»Africa Alive« vom 29. Januar bis zum 7. Februar

»Difret – Das Mädchen Hirut«, Foto: Alamode FilmEin 14-jähriges Mädchen wird auf dem Schulweg von einer Gruppe junger Männer zu Pferde entführt und von einem ihrer Entführer vergewaltigt. In einem unbewachten Moment schnappt sich das Mädchen ein Gewehr und flieht. Als die Männer die Entflohene einholen, erschießt sie ihren Peiniger.
So ist im Jahr 1996 in Äthiopien eine Verlobung schiefgelaufen. Auf dem Land wird nach altem Brauch die Auserwählte einfach entführt, wenn sie den Bewerber abgelehnt hat. Kommt dabei der hoffnungsvolle Bräutigam zu Tode, ist ihr das Todesurteil so gut wie sicher. Von einer Rettungsaktion durch engagierte Juristinnen in Addis Abeba erzählt »Difret – Das Mädchen Hirut« auf beeindruckende Weise.

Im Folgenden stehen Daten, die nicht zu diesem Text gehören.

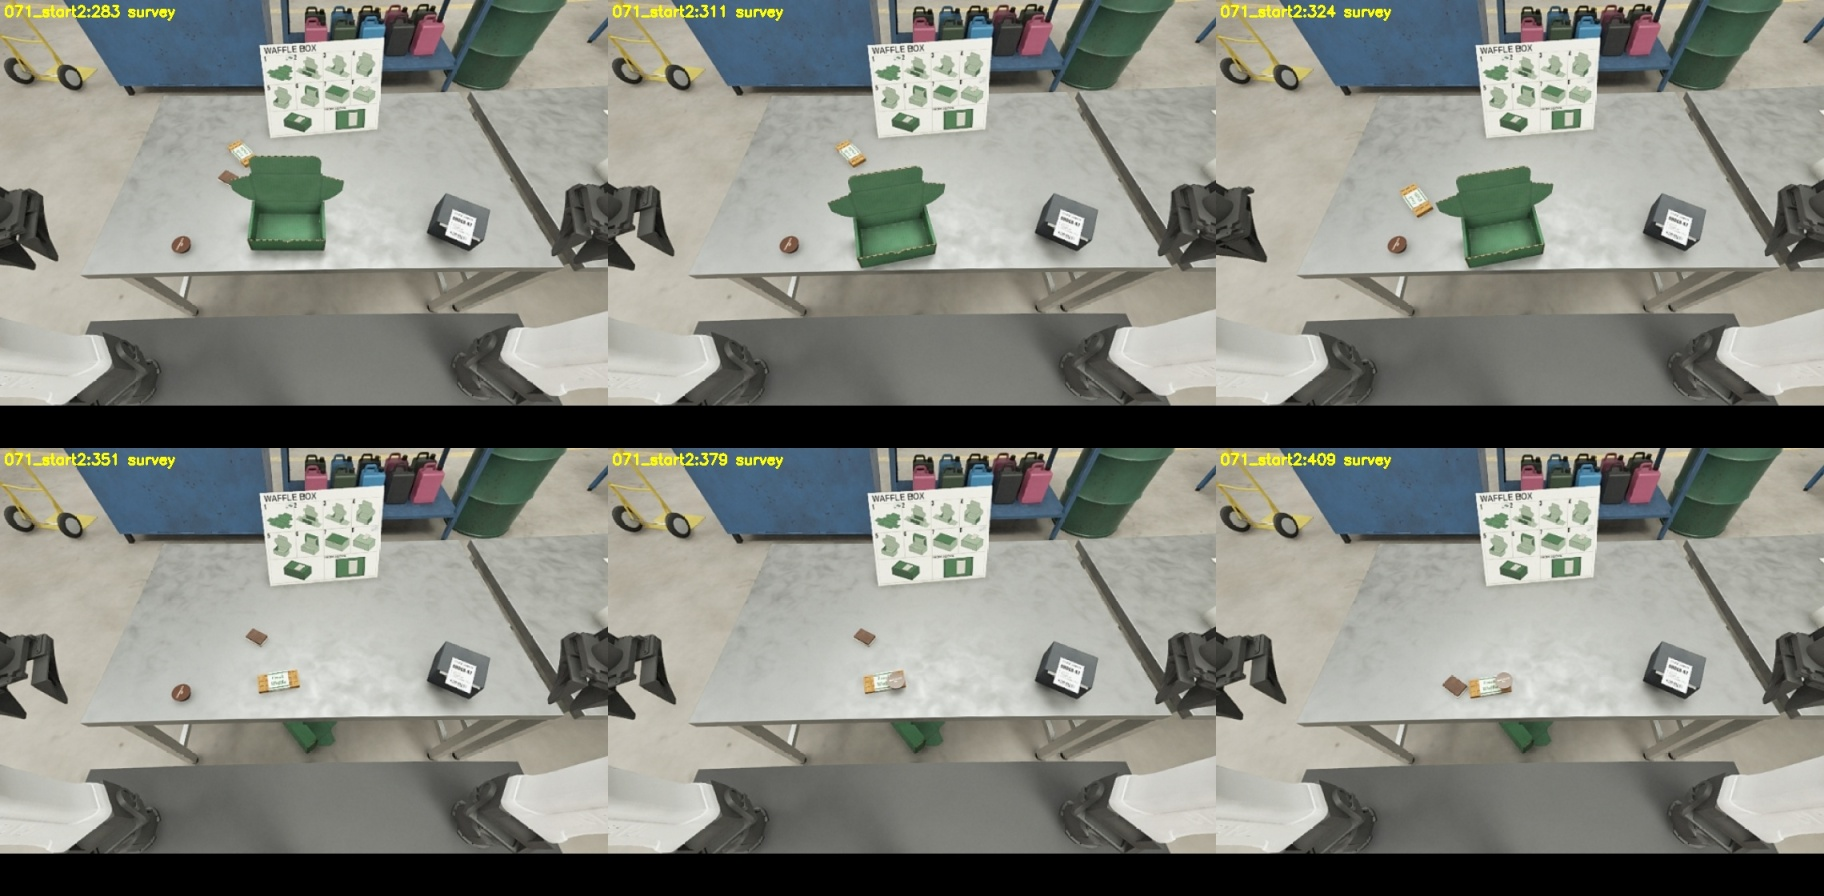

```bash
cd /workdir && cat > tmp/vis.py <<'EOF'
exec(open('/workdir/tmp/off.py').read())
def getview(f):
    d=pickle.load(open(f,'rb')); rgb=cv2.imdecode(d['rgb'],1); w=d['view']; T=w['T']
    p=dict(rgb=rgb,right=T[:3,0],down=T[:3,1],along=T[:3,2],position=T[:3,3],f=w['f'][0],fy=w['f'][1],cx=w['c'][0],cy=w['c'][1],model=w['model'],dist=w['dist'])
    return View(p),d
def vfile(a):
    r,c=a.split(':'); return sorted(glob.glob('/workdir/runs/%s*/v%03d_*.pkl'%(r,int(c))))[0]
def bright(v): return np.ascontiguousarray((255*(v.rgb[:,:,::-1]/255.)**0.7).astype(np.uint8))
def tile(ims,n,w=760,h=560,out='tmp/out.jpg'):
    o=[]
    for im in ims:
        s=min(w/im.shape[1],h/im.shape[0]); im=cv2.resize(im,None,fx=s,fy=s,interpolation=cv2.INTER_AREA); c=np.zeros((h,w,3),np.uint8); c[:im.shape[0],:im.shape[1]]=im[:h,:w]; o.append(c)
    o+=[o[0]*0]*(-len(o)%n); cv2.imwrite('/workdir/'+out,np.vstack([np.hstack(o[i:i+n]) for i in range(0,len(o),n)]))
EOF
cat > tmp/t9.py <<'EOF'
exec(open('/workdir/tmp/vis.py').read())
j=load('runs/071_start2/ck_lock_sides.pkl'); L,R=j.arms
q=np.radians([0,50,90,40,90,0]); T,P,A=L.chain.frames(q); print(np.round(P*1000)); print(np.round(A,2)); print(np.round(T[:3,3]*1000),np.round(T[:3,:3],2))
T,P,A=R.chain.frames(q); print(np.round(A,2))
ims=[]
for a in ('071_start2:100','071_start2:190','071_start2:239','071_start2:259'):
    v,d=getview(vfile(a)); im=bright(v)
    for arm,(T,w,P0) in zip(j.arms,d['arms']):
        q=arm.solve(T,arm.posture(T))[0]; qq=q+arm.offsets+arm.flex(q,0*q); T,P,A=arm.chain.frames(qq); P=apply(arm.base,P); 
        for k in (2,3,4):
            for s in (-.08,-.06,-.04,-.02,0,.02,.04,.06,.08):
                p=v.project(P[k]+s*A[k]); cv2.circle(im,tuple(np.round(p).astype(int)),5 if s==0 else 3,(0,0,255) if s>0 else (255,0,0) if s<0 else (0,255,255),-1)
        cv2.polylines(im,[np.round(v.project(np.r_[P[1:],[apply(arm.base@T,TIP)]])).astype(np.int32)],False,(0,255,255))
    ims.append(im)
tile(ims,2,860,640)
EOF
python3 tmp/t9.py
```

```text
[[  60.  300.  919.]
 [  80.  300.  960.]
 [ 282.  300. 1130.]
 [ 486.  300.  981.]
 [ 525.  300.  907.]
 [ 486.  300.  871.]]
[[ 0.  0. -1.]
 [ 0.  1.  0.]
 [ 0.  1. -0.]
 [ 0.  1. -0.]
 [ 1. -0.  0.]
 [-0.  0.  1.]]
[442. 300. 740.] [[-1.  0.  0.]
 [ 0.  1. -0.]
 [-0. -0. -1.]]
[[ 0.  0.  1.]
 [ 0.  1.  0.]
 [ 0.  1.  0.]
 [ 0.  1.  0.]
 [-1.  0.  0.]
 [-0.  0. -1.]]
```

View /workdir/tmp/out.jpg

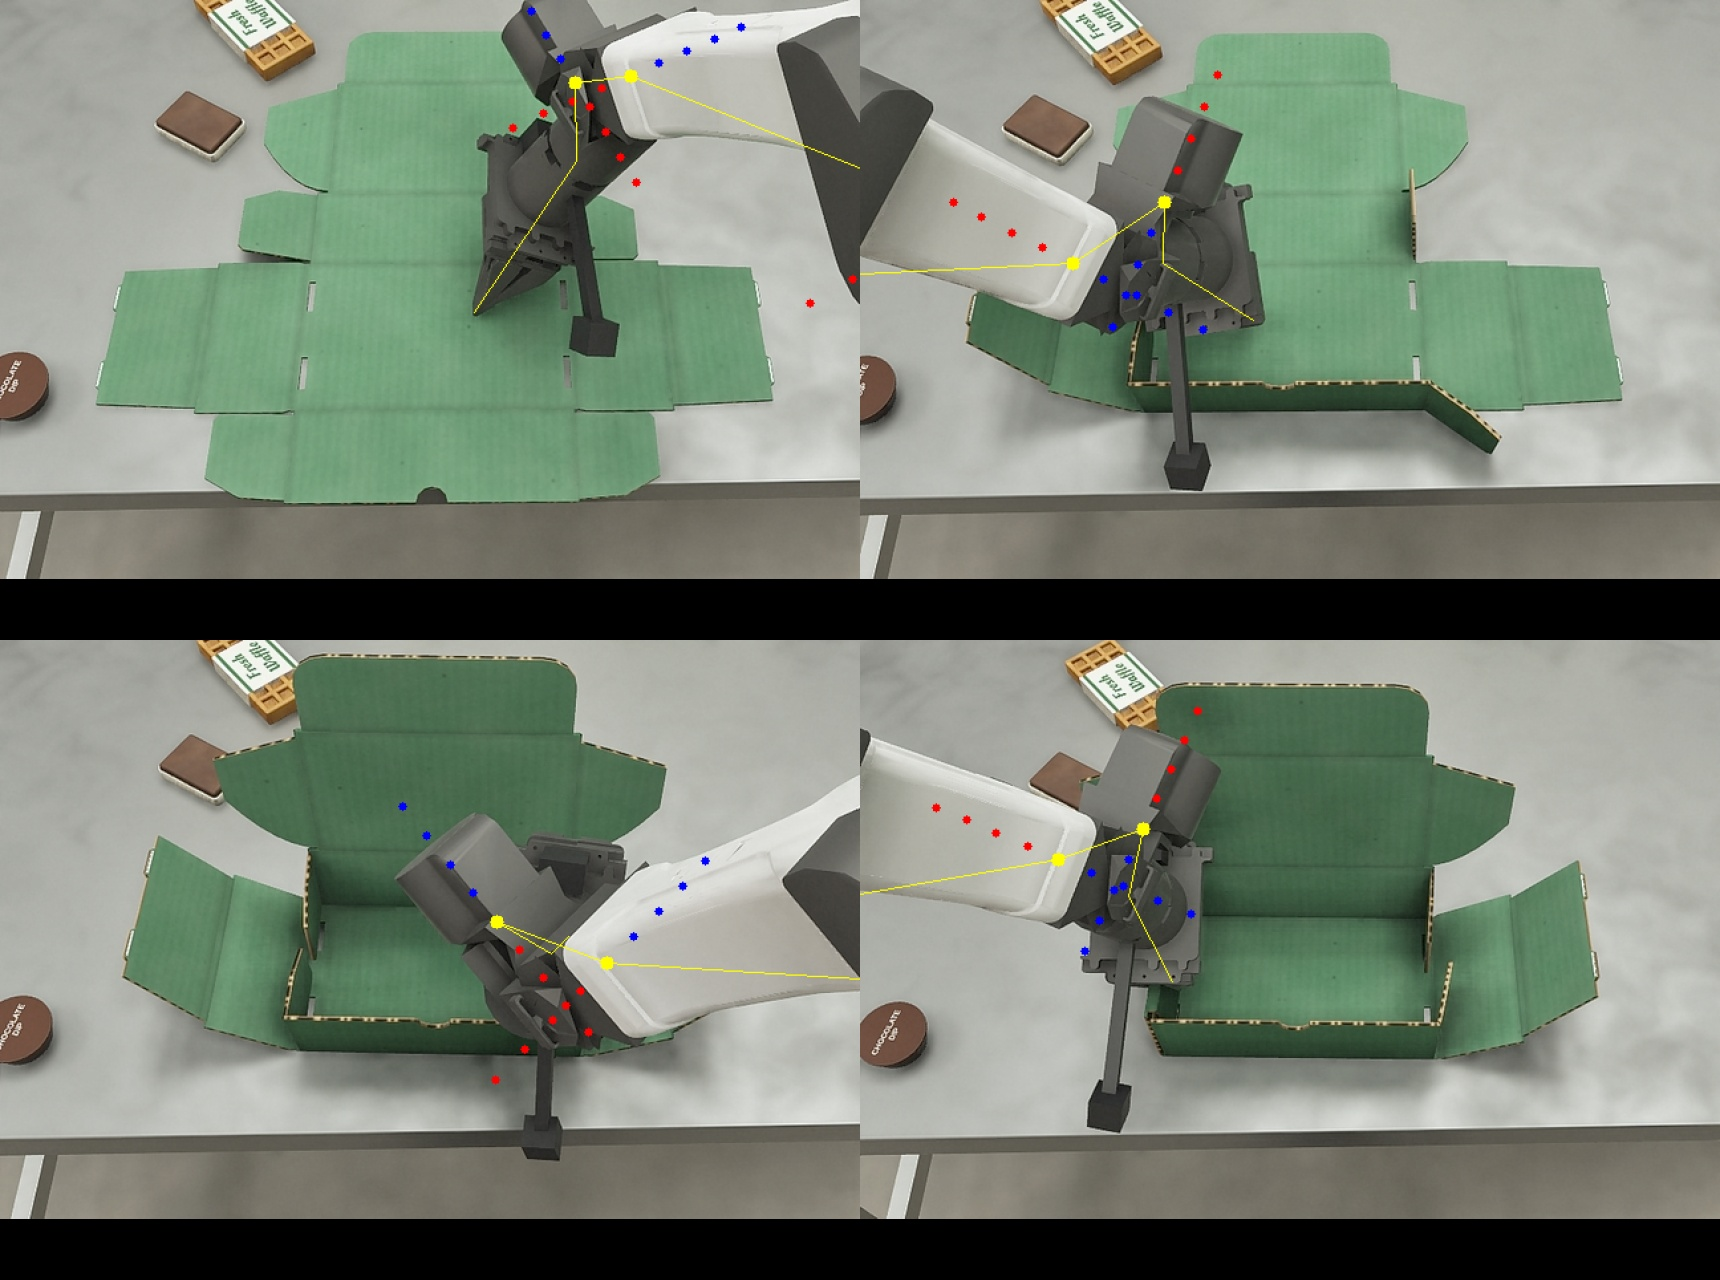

Das auf dem Sundance-Festival und auf der Berlinale ausgezeichnete Drama von Zeresenay Berhane Mehari, das Angelina Jolie mitproduziert hat, ist auf dem diesjährigen Festival zu sehen, bevor es im März in die hiesigen Kinos kommt.
Bereits zum 21. Mal findet das afrikanische Kultur- und Filmfest in Frankfurt statt. Das Augenmerk ist diesmal besonders auf Mali gerichtet und auf Westafrika, wo gerade Boko Haram wütet.
Als Gäste werden erwartet: Dyana Gaye, die den Eröffnungsfilm »Des étoiles« gedreht hat, Dani Kouyaté und Olivier Delahaye, die Regisseure von »Soleils«, die Schauspielerin Toulou Kiki, die in »Timbuktu« (derzeit auch in den deutschen Arthouse-Kinos zu sehen) mitgewirkt hat, Silvia Voser, die für den Dokumentarfilm »Ken Bugul – Personne n’en veut« verantwortlich ist, und die in diesem Film porträtierte senegalesische Schriftstellerin Ken Bugul mit einer Lesung am 2.2. in der Buchhandlung Weltenleser (Oeder Weg 40).
Die Filme werden, wie üblich, im Deutschen Filmmuseum und im Filmforum Höchst gezeigt.
In der VHS (Sonnemannstr. 13) soll am 7.2. über die Entwicklung in Burkina Faso diskutiert werden, wo der »autokratische Herrscher« Blaise Campaoré gestürzt wurde. Im Höchster Filmforum gibt es ein Ausstellung »Kochen und Essen in Afrika« mit Fotografien afrikanischer Migrantinnen und Migranten.
In der Brotfabrik singt die Afrikanerin Dobet Gnahoré Lieder aus ihrem neuen Album »Na Dré« am 31.1., am 1.2. wird der Senegalese Ibo auf einem Kinderfest Geschichten erzählen und mit Pantomime, Tanz und Gesang sein Publikum begeistern (Afroton-Kulturprojekte, Rüsselsheimer Str. 22), am 7.2. wird ein Workshop für Jugendliche in der Jugend-Kultur-Kirche Sankt Peter (Bleichstr. 33) angeboten und anschließend steigt die Party mit Analog Africa Soundsystem.